Blood coagulation Flashcards
What is blood coagulation?
Forming a tough protein ‘coagulum’ of fibrin
How does vasoconstriction occur?
Neural sympathetic input
Myogenic response
Endothelin
Platelet TXA2 + serotonin
What produces endothelin?
Damaged endothelium
Which usually keeps blood from coagulating?

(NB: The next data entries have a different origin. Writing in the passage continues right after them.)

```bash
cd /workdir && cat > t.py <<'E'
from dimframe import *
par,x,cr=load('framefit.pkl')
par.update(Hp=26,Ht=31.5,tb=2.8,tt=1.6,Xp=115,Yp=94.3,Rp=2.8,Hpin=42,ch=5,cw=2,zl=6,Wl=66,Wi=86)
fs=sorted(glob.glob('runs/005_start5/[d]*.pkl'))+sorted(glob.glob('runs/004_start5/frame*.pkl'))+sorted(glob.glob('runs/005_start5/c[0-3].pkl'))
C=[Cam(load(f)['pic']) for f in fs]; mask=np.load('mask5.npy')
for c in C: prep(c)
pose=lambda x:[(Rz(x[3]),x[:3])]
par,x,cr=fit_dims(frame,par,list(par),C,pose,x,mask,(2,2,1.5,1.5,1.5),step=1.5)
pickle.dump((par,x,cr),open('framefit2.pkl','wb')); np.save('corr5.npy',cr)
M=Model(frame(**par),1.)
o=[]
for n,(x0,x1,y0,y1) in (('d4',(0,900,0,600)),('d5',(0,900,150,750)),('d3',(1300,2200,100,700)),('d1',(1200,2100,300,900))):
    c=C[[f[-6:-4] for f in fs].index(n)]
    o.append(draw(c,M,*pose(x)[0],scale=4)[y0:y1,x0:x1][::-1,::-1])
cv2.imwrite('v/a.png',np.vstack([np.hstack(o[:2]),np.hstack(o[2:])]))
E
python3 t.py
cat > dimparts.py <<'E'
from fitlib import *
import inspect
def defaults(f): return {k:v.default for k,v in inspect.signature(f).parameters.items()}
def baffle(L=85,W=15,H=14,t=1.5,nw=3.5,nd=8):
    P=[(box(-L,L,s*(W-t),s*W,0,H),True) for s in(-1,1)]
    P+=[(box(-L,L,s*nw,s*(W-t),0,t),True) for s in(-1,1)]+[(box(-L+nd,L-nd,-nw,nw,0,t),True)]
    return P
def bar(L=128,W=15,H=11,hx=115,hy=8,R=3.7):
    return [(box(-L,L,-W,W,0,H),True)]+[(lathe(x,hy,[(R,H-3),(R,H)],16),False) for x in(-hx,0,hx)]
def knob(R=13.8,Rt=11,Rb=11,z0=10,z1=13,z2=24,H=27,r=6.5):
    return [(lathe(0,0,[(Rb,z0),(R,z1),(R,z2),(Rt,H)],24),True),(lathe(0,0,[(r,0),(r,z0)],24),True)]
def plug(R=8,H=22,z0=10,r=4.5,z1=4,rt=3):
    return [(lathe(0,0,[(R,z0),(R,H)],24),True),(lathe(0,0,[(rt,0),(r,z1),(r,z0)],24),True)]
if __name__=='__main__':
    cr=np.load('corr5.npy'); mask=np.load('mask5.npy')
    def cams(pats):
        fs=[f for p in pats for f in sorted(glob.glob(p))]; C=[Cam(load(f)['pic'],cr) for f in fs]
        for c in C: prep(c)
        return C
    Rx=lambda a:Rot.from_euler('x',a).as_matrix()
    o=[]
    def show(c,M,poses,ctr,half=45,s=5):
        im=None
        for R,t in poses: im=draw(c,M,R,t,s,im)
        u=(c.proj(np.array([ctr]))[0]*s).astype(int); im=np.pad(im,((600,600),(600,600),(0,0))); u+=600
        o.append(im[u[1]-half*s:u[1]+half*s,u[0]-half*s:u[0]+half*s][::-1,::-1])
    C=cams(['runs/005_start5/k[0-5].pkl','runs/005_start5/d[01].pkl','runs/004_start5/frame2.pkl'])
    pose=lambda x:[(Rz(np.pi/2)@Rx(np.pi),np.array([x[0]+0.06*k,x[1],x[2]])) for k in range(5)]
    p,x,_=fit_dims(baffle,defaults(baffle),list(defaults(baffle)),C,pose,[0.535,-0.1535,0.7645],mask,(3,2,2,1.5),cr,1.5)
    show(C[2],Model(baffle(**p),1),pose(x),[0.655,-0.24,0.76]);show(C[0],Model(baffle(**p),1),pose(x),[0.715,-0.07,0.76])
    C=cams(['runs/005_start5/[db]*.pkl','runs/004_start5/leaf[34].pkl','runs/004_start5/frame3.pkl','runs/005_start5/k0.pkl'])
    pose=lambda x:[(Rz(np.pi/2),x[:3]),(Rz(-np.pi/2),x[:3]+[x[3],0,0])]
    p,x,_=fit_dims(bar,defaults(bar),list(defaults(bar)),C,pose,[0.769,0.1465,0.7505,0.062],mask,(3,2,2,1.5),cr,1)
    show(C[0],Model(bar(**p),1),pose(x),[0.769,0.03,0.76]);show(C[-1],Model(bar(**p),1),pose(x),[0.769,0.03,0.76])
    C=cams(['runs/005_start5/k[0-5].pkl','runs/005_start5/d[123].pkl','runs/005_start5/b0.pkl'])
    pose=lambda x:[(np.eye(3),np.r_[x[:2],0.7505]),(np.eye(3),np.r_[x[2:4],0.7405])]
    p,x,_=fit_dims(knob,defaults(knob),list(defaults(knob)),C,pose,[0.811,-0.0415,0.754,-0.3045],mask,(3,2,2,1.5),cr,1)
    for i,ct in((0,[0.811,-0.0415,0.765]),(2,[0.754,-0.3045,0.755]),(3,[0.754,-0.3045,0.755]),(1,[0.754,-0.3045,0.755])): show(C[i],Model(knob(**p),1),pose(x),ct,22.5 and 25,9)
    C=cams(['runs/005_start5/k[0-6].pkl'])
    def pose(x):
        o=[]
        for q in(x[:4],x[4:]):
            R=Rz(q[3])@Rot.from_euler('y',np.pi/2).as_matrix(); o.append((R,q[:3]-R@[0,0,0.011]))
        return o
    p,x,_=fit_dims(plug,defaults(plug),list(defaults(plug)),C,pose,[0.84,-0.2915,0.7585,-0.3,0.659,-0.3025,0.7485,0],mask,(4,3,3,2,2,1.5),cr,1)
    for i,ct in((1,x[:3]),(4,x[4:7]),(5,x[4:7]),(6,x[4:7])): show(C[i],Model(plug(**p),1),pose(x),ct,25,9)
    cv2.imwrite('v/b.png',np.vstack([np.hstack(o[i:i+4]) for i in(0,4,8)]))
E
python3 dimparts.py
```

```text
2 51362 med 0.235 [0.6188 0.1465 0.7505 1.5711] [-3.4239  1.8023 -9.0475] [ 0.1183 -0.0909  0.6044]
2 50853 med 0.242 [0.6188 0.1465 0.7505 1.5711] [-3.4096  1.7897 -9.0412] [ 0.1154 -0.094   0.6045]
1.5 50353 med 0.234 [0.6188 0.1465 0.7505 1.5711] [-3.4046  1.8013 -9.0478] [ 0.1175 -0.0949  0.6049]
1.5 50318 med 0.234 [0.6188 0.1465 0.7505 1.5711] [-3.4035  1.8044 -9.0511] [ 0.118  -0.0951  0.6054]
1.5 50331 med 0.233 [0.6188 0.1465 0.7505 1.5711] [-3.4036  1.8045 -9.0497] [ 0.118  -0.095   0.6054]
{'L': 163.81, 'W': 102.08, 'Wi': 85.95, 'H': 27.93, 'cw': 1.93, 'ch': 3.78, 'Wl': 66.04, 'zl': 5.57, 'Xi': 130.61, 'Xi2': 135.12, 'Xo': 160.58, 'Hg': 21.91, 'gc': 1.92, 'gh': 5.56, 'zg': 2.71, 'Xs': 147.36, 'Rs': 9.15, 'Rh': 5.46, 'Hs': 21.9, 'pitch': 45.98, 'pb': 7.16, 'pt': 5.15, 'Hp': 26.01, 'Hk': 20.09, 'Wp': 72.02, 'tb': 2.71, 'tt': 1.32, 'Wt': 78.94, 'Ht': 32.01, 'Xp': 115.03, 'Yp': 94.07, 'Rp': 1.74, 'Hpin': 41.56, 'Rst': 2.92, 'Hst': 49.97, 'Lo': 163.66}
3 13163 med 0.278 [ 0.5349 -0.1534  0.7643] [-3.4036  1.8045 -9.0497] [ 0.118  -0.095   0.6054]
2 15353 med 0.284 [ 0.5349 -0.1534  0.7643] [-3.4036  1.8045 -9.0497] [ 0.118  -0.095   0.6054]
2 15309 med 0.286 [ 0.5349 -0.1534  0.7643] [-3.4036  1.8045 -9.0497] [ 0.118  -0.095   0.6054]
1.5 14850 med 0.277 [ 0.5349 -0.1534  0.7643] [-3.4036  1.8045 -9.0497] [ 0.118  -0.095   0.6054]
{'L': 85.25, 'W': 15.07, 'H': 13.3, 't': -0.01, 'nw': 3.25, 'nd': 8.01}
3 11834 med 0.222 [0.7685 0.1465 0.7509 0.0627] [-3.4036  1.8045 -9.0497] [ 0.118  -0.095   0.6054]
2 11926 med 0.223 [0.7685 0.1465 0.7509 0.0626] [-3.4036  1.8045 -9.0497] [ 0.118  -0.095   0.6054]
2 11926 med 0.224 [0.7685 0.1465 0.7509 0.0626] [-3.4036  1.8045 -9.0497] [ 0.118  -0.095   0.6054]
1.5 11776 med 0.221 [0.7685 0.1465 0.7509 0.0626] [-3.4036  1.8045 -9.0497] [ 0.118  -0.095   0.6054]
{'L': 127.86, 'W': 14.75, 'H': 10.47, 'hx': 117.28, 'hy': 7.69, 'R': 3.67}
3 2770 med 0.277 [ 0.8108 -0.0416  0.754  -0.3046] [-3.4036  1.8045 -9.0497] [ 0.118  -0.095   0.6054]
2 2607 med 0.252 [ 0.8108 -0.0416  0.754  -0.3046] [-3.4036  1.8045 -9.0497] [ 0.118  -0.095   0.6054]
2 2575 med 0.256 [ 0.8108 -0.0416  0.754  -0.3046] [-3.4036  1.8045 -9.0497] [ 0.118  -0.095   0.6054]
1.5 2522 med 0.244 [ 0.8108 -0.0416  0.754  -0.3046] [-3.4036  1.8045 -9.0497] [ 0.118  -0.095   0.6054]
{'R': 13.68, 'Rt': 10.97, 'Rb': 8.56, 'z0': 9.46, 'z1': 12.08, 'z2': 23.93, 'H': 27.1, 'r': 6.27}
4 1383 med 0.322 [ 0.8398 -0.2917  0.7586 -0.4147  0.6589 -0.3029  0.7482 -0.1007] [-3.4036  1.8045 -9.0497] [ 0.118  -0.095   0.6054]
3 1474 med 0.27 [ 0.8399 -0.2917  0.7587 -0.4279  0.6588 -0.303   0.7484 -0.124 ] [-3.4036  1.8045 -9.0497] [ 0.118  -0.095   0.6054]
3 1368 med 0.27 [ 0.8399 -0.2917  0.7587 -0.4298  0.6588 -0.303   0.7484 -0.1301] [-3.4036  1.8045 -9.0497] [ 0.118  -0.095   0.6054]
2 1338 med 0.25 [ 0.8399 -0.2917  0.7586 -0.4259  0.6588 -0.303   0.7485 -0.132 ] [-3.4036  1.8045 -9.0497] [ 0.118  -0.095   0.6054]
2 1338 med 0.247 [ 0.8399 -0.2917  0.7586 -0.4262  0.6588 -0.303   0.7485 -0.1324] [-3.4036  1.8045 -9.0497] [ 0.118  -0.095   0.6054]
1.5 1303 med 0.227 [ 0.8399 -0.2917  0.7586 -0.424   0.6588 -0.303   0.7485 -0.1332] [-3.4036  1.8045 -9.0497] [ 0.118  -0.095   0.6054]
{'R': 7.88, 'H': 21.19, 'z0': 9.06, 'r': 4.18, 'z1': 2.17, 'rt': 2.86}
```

NO, prostacycline, antithrombin, protein C + S
Which factors does antithrombin inhibit?
2, 9 , 10
Which factors does protein C inhibit?
5 and 8
What is von willebrand factor?
Released from endothelial cells when they are injured
Binds to other platelets
What platelet receptor binds vWF?
glycoprotein1b
Which is released with platelet granule release + functions (hint 3)?
ADP
TXA2
Serotonin
First two - activate more platelets
Last two - vasoconstrict
How do platelets bind together?
Via their GpIIb/IIIa receptors, which are branched by fibrinogen/vWF
What are the five steps of stopping bleeding?
1) vascular spasm
2) Platelet plug
3) Coagulation cascade
4) Retraction + repair
5) Fibrinolysis
What does heparin do do?
Acts to activate antithrombin, which inhibits factors 2 (thrombin), 9, 10
What does clopidergral do?
ADP receptor inhibitor
What does aspirin do?
blocks TXA2 production (both activates other platelets + vasoconstrictor)
What does factor 13 do?
Crosslinks fibrin via transamidation, creating a fibrin mesh which overlays the platelet plug
How does dabigatrin work?
Direct thrombin inhibitor (factor II)
What are the other names for factor 1, 2 ,3
1= fibrinogen/fibrin
2 = prothrombin/thrombin
3= tissue factor
Are the extrinsic + intrinsic pathways really seperate?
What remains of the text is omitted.